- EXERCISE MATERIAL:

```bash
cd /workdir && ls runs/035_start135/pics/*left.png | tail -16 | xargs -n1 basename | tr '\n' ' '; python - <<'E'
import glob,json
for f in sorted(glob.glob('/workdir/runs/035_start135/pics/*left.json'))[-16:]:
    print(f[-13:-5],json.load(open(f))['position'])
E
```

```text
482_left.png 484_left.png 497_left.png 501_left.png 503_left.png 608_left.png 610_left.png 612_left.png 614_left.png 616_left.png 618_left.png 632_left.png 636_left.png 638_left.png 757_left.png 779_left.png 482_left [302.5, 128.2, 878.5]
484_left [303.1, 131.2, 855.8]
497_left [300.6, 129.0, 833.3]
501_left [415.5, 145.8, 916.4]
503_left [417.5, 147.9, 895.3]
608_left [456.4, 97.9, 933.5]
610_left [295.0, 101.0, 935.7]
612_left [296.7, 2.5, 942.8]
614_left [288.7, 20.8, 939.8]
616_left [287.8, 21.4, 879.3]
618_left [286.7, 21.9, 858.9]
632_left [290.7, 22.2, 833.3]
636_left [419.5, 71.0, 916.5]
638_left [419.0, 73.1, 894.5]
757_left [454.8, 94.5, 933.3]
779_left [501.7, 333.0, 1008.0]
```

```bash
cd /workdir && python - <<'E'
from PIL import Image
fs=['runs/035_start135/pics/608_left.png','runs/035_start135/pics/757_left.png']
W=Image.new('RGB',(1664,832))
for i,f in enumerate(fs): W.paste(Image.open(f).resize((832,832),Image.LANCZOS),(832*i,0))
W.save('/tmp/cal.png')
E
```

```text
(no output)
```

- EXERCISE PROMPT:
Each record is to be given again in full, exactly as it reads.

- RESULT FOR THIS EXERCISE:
```bash
cd /workdir && ls runs/035_start135/pics/*left.png | tail -16 | xargs -n1 basename | tr '\n' ' '; python - <<'E'
import glob,json
for f in sorted(glob.glob('/workdir/runs/035_start135/pics/*left.json'))[-16:]:
    print(f[-13:-5],json.load(open(f))['position'])
E
```

```text
482_left.png 484_left.png 497_left.png 501_left.png 503_left.png 608_left.png 610_left.png 612_left.png 614_left.png 616_left.png 618_left.png 632_left.png 636_left.png 638_left.png 757_left.png 779_left.png 482_left [302.5, 128.2, 878.5]
484_left [303.1, 131.2, 855.8]
497_left [300.6, 129.0, 833.3]
501_left [415.5, 145.8, 916.4]
503_left [417.5, 147.9, 895.3]
608_left [456.4, 97.9, 933.5]
610_left [295.0, 101.0, 935.7]
612_left [296.7, 2.5, 942.8]
614_left [288.7, 20.8, 939.8]
616_left [287.8, 21.4, 879.3]
618_left [286.7, 21.9, 858.9]
632_left [290.7, 22.2, 833.3]
636_left [419.5, 71.0, 916.5]
638_left [419.0, 73.1, 894.5]
757_left [454.8, 94.5, 933.3]
779_left [501.7, 333.0, 1008.0]
```

```bash
cd /workdir && python - <<'E'
from PIL import Image
fs=['runs/035_start135/pics/608_left.png','runs/035_start135/pics/757_left.png']
W=Image.new('RGB',(1664,832))
for i,f in enumerate(fs): W.paste(Image.open(f).resize((832,832),Image.LANCZOS),(832*i,0))
W.save('/tmp/cal.png')
E
```

```text
(no output)
```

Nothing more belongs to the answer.